Cela dit, tout peut-il se comparer ? Comment devrait-on concevoir l'histoire comparatiste ? Comment fonder un territoire pour une histoire comparée des médias ? Quelles en seraient les limites ? Certains éléments d'analyse devraient-ils en être exclus ? Il existe en fait deux approches limites en analyse comparée. La première, c'est la comparaison au plus proche, en utilisant des périodes, des phénomènes semblables. La seconde c'est comparer l'incomparable, c'est à dire des pays, des périodes très différents. Cette dernière approche est souvent rejetée par l'establishment du domaine historique. Jean-Pierre Bacot et moi-même avons utilisé cette approche pour écrire un article à propos de la presse illustré en France et au Québec analysée à des périodes différentes, article qui a été refusé par les quelques revues conventionnelles où nous l'avions soumis. Il a finalement été publié dans une collection dirigée par Michael Palmer.

Sur le plan méthodologique, les écueils sont de taille. J'aimerais souligner quelques-unes des difficultés rencontrées sur le plan du comparatisme international : la localisation des données, l'accès à ces données, les divergences culturelles, sans oublier le coût de la recherche multi-nationale. La localisation des données est souvent difficile. On connaît le cas de l'Allemagne, par exemple, dont un nombre incalculable d'archives a été détruit à la fin de la 2e guerre mondiale. Ursula Koch voudra peut être nous en parler plus tard. D'autres pays n'ont rien perdu, mais ont très peu conservé car il y avait plus urgent que de sauver des documents, comme survivre par exemple. La question se pose ainsi de savoir si ce qui a été conservé peut être utilisé, et si oui comment ? Quand les données sont localisées, il n'est pas toujours facile et même possible pour un étranger d'y accéder, pour diverses raisons. Les démarches sont parfois longues et même onéreuses.
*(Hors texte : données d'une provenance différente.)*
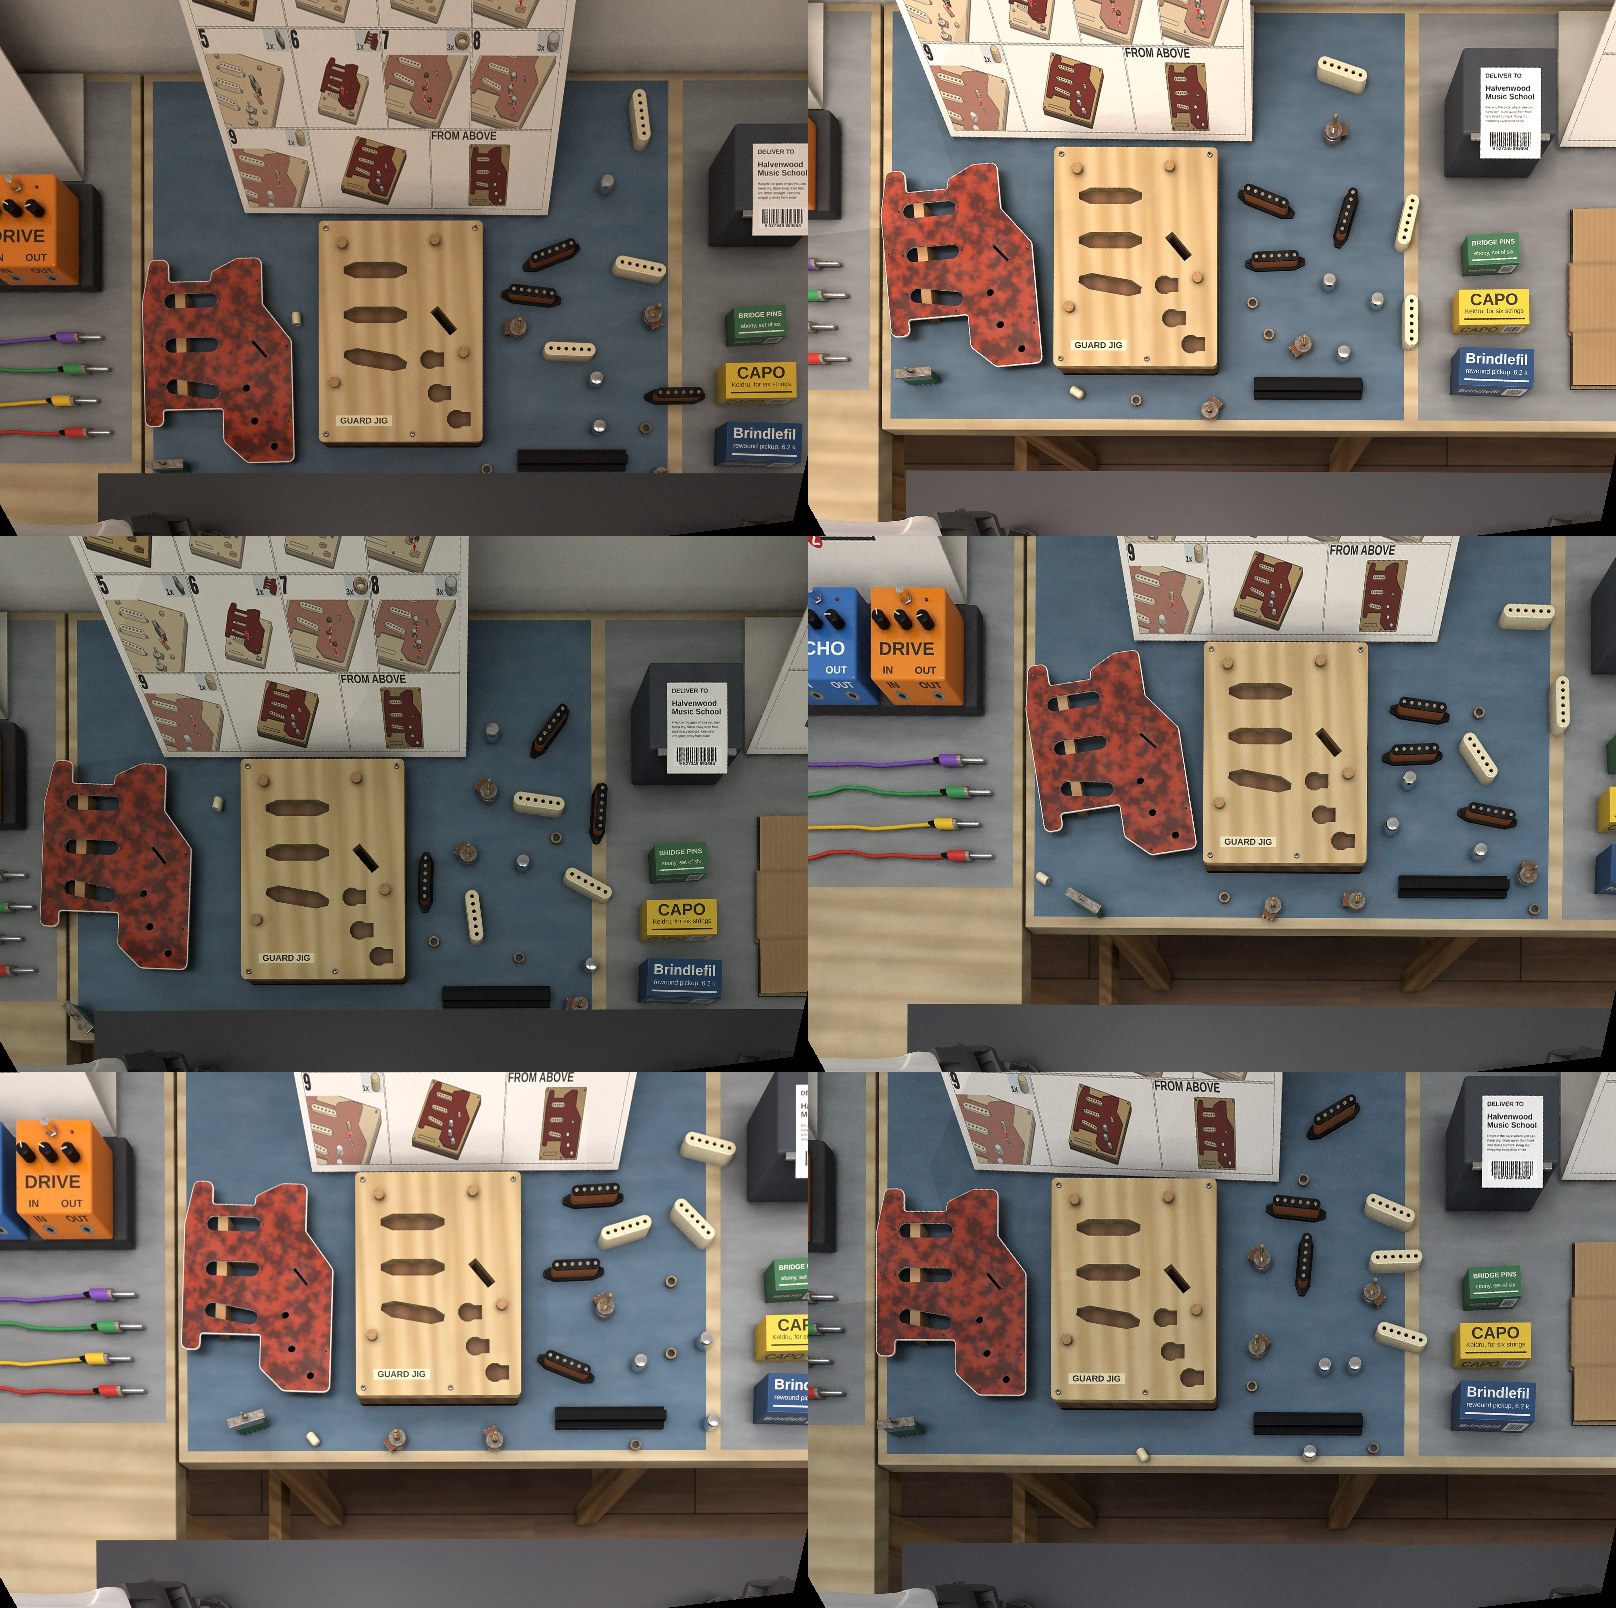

Ceci m'amène à parler des coûts de la recherche internationale. Les archives sont rarement transférables pour fins de recherche d'un pays à un autre. Il faut donc payer les frais de voyage et d'hébergement pour une période plus ou moins longue dans un pays étranger. D'autre part, il faut surmonter les divergences culturelles : Comment franchir la barrière de la langue ? Comment aborder des archives inconnues ? Trouver les sources pertinentes et nécessaires ? Quelles précautions faut-il prendre pour interpréter les données recueillies ? Jeremy Popkin vous fera peut être part de son expérience à ce sujet. Engager quelqu'un du pays concerné pour effectuer la recherche pourrait sembler être la solution pour enrayer cette difficulté, mais encore faut-il en avoir les moyens financiers et, dans un cadre universitaire être capable de se faire comprendre correctement par l'assistant de recherche. Malgré tout, ces situations procurent parfois des occasions d'échange d'outils de recherche.

Pour toutes ces raisons, l'histoire comparatiste des médias est peu explorée, soit parce que les chercheurs n'osent pas remettre en question des ‘vérités reçues', soit tout simplement parce que sa réalisation est parsemée de difficultés de tous genres. Alors, dans ces conditions, pourquoi s'acharner à comparer ? Pour ma part, je crois que l'identification et la compréhension d'un événement, pour utiliser le terme de Philip Abrams, se fait à partir de ses frontières avec d'autres événements en recherchant les interactions, les échanges, les confrontations, etc. Comparer permet aussi d'étudier la variation des idées, des pratiques, de leurs expressions dans des groupes divers, des jeux de pouvoirs imbriqués dans le processus de leur transmission et de leur reproduction. L'histoire comparatiste des médias est un domaine passionnant, parce que les enjeux sont importants, évidemment, mais aussi parce que, une fois qu'on a surmonté les écueils méthodologiques, cette approche permet de découvrir des savoirs nouveaux et surtout critiques qui dérangent les idées reçues et les catégories déjà établies. J'espère avoir convaincu quelques-uns d'entre vous de s'y intéresser et, pourquoi pas, j'espère aussi que de cette table ronde pourront sortir des projets de collaboration internationale.